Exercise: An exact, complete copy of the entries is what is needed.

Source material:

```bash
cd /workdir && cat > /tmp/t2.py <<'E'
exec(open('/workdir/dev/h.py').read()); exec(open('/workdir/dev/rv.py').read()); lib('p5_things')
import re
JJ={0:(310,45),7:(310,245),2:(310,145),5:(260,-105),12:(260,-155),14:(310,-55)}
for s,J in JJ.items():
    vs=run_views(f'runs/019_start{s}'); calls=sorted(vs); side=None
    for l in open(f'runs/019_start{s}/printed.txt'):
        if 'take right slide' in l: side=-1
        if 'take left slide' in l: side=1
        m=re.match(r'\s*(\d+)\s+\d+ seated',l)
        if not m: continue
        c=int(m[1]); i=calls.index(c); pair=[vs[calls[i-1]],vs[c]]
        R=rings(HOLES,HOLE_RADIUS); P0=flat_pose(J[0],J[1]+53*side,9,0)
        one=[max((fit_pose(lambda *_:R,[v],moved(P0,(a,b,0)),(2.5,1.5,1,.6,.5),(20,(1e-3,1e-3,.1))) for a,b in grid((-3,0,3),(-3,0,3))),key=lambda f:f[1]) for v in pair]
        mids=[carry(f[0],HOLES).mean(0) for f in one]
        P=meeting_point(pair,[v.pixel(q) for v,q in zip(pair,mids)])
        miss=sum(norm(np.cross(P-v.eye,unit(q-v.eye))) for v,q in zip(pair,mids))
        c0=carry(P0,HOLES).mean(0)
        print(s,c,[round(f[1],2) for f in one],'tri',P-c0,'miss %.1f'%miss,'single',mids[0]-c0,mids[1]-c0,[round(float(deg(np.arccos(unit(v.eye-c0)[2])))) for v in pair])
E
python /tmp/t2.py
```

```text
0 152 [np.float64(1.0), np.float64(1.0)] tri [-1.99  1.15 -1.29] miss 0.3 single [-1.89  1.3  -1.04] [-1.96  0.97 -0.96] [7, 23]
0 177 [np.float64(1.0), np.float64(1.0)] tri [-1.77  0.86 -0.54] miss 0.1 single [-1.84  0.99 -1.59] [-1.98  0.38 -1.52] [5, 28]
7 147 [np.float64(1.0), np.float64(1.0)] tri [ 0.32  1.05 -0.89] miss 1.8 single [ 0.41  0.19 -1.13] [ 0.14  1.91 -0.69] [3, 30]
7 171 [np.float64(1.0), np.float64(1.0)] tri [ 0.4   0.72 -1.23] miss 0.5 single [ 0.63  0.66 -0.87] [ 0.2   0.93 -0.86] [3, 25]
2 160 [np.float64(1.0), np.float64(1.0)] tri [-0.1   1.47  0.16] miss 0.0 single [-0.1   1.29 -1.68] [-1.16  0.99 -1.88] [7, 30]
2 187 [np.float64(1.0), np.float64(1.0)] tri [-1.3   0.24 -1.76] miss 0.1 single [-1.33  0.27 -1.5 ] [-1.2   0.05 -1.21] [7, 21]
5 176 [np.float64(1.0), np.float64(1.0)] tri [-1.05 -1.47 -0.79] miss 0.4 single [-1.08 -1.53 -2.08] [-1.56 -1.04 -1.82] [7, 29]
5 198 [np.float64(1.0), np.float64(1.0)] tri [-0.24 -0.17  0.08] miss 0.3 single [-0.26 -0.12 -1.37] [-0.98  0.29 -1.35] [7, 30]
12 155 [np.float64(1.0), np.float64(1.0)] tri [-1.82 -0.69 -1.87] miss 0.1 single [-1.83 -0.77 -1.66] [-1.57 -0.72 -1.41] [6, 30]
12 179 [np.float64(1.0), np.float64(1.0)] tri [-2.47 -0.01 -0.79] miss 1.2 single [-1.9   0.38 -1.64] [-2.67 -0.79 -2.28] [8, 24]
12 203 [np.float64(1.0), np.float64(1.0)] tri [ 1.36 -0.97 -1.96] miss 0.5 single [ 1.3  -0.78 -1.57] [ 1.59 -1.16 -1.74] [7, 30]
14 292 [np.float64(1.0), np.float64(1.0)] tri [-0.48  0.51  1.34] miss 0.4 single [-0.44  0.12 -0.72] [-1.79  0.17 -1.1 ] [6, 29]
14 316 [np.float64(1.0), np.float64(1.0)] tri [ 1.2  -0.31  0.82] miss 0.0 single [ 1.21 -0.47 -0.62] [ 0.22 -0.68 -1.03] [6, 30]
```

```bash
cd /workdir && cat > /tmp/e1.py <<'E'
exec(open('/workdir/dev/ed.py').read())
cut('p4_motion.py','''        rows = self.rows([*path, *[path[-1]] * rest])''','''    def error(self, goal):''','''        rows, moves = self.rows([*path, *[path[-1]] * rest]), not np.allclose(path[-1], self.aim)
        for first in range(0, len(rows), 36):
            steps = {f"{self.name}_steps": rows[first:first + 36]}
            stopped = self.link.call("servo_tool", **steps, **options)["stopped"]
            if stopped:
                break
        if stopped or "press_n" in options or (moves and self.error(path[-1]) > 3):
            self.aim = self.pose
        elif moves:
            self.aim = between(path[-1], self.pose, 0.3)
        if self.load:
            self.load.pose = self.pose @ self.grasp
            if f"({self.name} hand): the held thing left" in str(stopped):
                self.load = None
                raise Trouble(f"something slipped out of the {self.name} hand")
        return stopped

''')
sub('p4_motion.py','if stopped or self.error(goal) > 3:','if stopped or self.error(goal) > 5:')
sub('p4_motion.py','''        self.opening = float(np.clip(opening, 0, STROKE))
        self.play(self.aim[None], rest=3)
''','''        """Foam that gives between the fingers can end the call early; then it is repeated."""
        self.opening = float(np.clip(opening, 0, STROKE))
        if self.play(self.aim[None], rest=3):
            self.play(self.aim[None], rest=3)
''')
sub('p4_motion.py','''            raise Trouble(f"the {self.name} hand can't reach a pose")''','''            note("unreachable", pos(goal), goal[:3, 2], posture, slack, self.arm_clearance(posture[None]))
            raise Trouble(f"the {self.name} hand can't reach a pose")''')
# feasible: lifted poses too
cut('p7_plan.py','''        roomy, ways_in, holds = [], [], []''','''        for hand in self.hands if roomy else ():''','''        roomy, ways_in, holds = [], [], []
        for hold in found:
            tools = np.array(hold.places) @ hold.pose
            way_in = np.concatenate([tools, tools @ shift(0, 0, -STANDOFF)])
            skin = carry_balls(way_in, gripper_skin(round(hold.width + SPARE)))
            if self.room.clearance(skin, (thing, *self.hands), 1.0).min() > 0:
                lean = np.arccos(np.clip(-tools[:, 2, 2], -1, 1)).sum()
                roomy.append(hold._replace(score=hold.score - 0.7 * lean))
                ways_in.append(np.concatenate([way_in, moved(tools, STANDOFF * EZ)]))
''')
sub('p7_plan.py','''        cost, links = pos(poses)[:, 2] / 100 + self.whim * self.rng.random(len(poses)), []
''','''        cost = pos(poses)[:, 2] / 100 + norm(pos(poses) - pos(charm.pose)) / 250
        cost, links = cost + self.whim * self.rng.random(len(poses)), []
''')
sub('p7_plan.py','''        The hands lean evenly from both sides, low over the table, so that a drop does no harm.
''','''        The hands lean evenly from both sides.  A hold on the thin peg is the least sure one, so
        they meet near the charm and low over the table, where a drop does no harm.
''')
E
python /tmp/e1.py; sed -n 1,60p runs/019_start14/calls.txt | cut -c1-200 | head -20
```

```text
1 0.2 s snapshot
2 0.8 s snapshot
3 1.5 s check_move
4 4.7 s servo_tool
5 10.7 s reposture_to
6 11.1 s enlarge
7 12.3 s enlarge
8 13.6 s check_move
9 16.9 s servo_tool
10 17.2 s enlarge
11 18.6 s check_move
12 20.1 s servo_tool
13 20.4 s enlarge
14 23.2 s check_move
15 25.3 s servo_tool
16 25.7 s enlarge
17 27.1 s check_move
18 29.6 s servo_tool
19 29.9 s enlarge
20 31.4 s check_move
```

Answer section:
```bash
cd /workdir && cat > /tmp/t2.py <<'E'
exec(open('/workdir/dev/h.py').read()); exec(open('/workdir/dev/rv.py').read()); lib('p5_things')
import re
JJ={0:(310,45),7:(310,245),2:(310,145),5:(260,-105),12:(260,-155),14:(310,-55)}
for s,J in JJ.items():
    vs=run_views(f'runs/019_start{s}'); calls=sorted(vs); side=None
    for l in open(f'runs/019_start{s}/printed.txt'):
        if 'take right slide' in l: side=-1
        if 'take left slide' in l: side=1
        m=re.match(r'\s*(\d+)\s+\d+ seated',l)
        if not m: continue
        c=int(m[1]); i=calls.index(c); pair=[vs[calls[i-1]],vs[c]]
        R=rings(HOLES,HOLE_RADIUS); P0=flat_pose(J[0],J[1]+53*side,9,0)
        one=[max((fit_pose(lambda *_:R,[v],moved(P0,(a,b,0)),(2.5,1.5,1,.6,.5),(20,(1e-3,1e-3,.1))) for a,b in grid((-3,0,3),(-3,0,3))),key=lambda f:f[1]) for v in pair]
        mids=[carry(f[0],HOLES).mean(0) for f in one]
        P=meeting_point(pair,[v.pixel(q) for v,q in zip(pair,mids)])
        miss=sum(norm(np.cross(P-v.eye,unit(q-v.eye))) for v,q in zip(pair,mids))
        c0=carry(P0,HOLES).mean(0)
        print(s,c,[round(f[1],2) for f in one],'tri',P-c0,'miss %.1f'%miss,'single',mids[0]-c0,mids[1]-c0,[round(float(deg(np.arccos(unit(v.eye-c0)[2])))) for v in pair])
E
python /tmp/t2.py
```

```text
0 152 [np.float64(1.0), np.float64(1.0)] tri [-1.99  1.15 -1.29] miss 0.3 single [-1.89  1.3  -1.04] [-1.96  0.97 -0.96] [7, 23]
0 177 [np.float64(1.0), np.float64(1.0)] tri [-1.77  0.86 -0.54] miss 0.1 single [-1.84  0.99 -1.59] [-1.98  0.38 -1.52] [5, 28]
7 147 [np.float64(1.0), np.float64(1.0)] tri [ 0.32  1.05 -0.89] miss 1.8 single [ 0.41  0.19 -1.13] [ 0.14  1.91 -0.69] [3, 30]
7 171 [np.float64(1.0), np.float64(1.0)] tri [ 0.4   0.72 -1.23] miss 0.5 single [ 0.63  0.66 -0.87] [ 0.2   0.93 -0.86] [3, 25]
2 160 [np.float64(1.0), np.float64(1.0)] tri [-0.1   1.47  0.16] miss 0.0 single [-0.1   1.29 -1.68] [-1.16  0.99 -1.88] [7, 30]
2 187 [np.float64(1.0), np.float64(1.0)] tri [-1.3   0.24 -1.76] miss 0.1 single [-1.33  0.27 -1.5 ] [-1.2   0.05 -1.21] [7, 21]
5 176 [np.float64(1.0), np.float64(1.0)] tri [-1.05 -1.47 -0.79] miss 0.4 single [-1.08 -1.53 -2.08] [-1.56 -1.04 -1.82] [7, 29]
5 198 [np.float64(1.0), np.float64(1.0)] tri [-0.24 -0.17  0.08] miss 0.3 single [-0.26 -0.12 -1.37] [-0.98  0.29 -1.35] [7, 30]
12 155 [np.float64(1.0), np.float64(1.0)] tri [-1.82 -0.69 -1.87] miss 0.1 single [-1.83 -0.77 -1.66] [-1.57 -0.72 -1.41] [6, 30]
12 179 [np.float64(1.0), np.float64(1.0)] tri [-2.47 -0.01 -0.79] miss 1.2 single [-1.9   0.38 -1.64] [-2.67 -0.79 -2.28] [8, 24]
12 203 [np.float64(1.0), np.float64(1.0)] tri [ 1.36 -0.97 -1.96] miss 0.5 single [ 1.3  -0.78 -1.57] [ 1.59 -1.16 -1.74] [7, 30]
14 292 [np.float64(1.0), np.float64(1.0)] tri [-0.48  0.51  1.34] miss 0.4 single [-0.44  0.12 -0.72] [-1.79  0.17 -1.1 ] [6, 29]
14 316 [np.float64(1.0), np.float64(1.0)] tri [ 1.2  -0.31  0.82] miss 0.0 single [ 1.21 -0.47 -0.62] [ 0.22 -0.68 -1.03] [6, 30]
```

```bash
cd /workdir && cat > /tmp/e1.py <<'E'
exec(open('/workdir/dev/ed.py').read())
cut('p4_motion.py','''        rows = self.rows([*path, *[path[-1]] * rest])''','''    def error(self, goal):''','''        rows, moves = self.rows([*path, *[path[-1]] * rest]), not np.allclose(path[-1], self.aim)
        for first in range(0, len(rows), 36):
            steps = {f"{self.name}_steps": rows[first:first + 36]}
            stopped = self.link.call("servo_tool", **steps, **options)["stopped"]
            if stopped:
                break
        if stopped or "press_n" in options or (moves and self.error(path[-1]) > 3):
            self.aim = self.pose
        elif moves:
            self.aim = between(path[-1], self.pose, 0.3)
        if self.load:
            self.load.pose = self.pose @ self.grasp
            if f"({self.name} hand): the held thing left" in str(stopped):
                self.load = None
                raise Trouble(f"something slipped out of the {self.name} hand")
        return stopped

''')
sub('p4_motion.py','if stopped or self.error(goal) > 3:','if stopped or self.error(goal) > 5:')
sub('p4_motion.py','''        self.opening = float(np.clip(opening, 0, STROKE))
        self.play(self.aim[None], rest=3)
''','''        """Foam that gives between the fingers can end the call early; then it is repeated."""
        self.opening = float(np.clip(opening, 0, STROKE))
        if self.play(self.aim[None], rest=3):
            self.play(self.aim[None], rest=3)
''')
sub('p4_motion.py','''            raise Trouble(f"the {self.name} hand can't reach a pose")''','''            note("unreachable", pos(goal), goal[:3, 2], posture, slack, self.arm_clearance(posture[None]))
            raise Trouble(f"the {self.name} hand can't reach a pose")''')
# feasible: lifted poses too
cut('p7_plan.py','''        roomy, ways_in, holds = [], [], []''','''        for hand in self.hands if roomy else ():''','''        roomy, ways_in, holds = [], [], []
        for hold in found:
            tools = np.array(hold.places) @ hold.pose
            way_in = np.concatenate([tools, tools @ shift(0, 0, -STANDOFF)])
            skin = carry_balls(way_in, gripper_skin(round(hold.width + SPARE)))
            if self.room.clearance(skin, (thing, *self.hands), 1.0).min() > 0:
                lean = np.arccos(np.clip(-tools[:, 2, 2], -1, 1)).sum()
                roomy.append(hold._replace(score=hold.score - 0.7 * lean))
                ways_in.append(np.concatenate([way_in, moved(tools, STANDOFF * EZ)]))
''')
sub('p7_plan.py','''        cost, links = pos(poses)[:, 2] / 100 + self.whim * self.rng.random(len(poses)), []
''','''        cost = pos(poses)[:, 2] / 100 + norm(pos(poses) - pos(charm.pose)) / 250
        cost, links = cost + self.whim * self.rng.random(len(poses)), []
''')
sub('p7_plan.py','''        The hands lean evenly from both sides, low over the table, so that a drop does no harm.
''','''        The hands lean evenly from both sides.  A hold on the thin peg is the least sure one, so
        they meet near the charm and low over the table, where a drop does no harm.
''')
E
python /tmp/e1.py; sed -n 1,60p runs/019_start14/calls.txt | cut -c1-200 | head -20
```

```text
1 0.2 s snapshot
2 0.8 s snapshot
3 1.5 s check_move
4 4.7 s servo_tool
5 10.7 s reposture_to
6 11.1 s enlarge
7 12.3 s enlarge
8 13.6 s check_move
9 16.9 s servo_tool
10 17.2 s enlarge
11 18.6 s check_move
12 20.1 s servo_tool
13 20.4 s enlarge
14 23.2 s check_move
15 25.3 s servo_tool
16 25.7 s enlarge
17 27.1 s check_move
18 29.6 s servo_tool
19 29.9 s enlarge
20 31.4 s check_move
```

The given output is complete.